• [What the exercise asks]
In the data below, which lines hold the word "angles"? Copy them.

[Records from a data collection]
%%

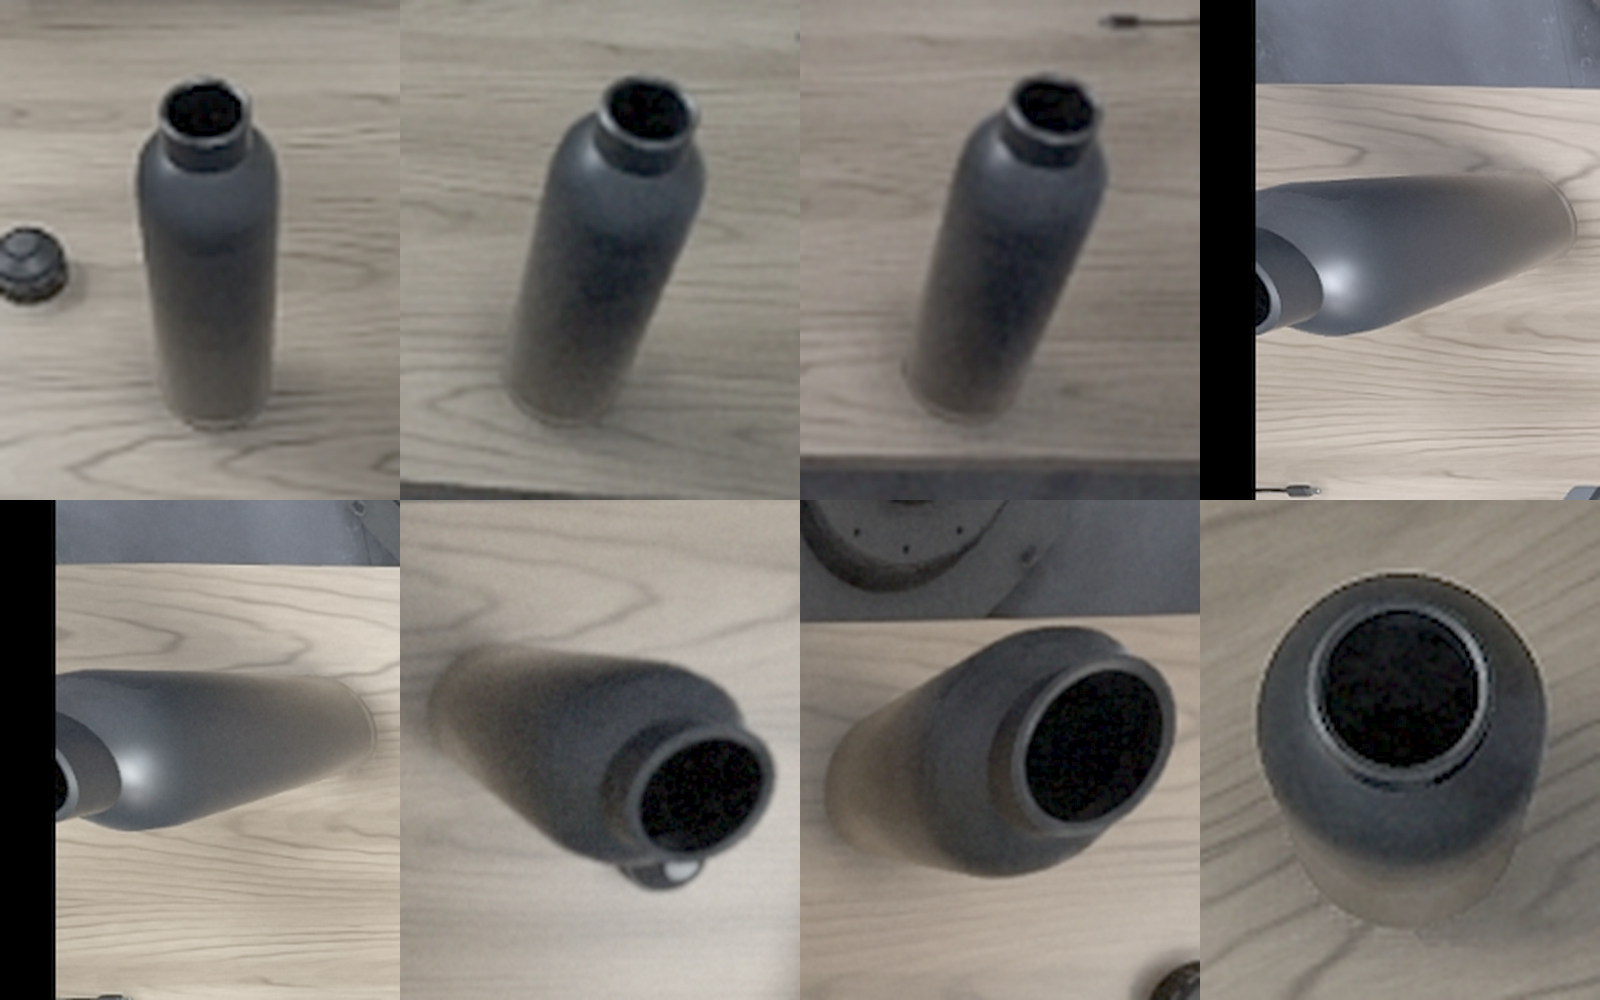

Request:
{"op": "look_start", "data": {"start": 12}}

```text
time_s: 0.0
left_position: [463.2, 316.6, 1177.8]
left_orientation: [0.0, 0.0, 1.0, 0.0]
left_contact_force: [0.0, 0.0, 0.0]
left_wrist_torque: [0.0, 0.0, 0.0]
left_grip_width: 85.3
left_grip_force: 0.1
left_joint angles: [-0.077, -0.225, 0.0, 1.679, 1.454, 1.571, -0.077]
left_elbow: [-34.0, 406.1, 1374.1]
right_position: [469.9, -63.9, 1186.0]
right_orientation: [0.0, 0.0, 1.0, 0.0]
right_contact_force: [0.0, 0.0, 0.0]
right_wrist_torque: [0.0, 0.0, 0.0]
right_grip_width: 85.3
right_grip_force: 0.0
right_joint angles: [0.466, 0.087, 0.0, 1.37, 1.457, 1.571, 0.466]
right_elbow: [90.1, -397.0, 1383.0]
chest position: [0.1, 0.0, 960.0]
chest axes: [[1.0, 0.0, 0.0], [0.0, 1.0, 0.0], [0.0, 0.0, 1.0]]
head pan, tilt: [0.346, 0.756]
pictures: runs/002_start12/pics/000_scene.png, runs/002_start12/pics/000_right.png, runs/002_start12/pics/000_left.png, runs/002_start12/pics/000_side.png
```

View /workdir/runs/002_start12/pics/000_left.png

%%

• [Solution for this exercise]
left_joint angles: [-0.077, -0.225, 0.0, 1.679, 1.454, 1.571, -0.077]
right_joint angles: [0.466, 0.087, 0.0, 1.37, 1.457, 1.571, 0.466]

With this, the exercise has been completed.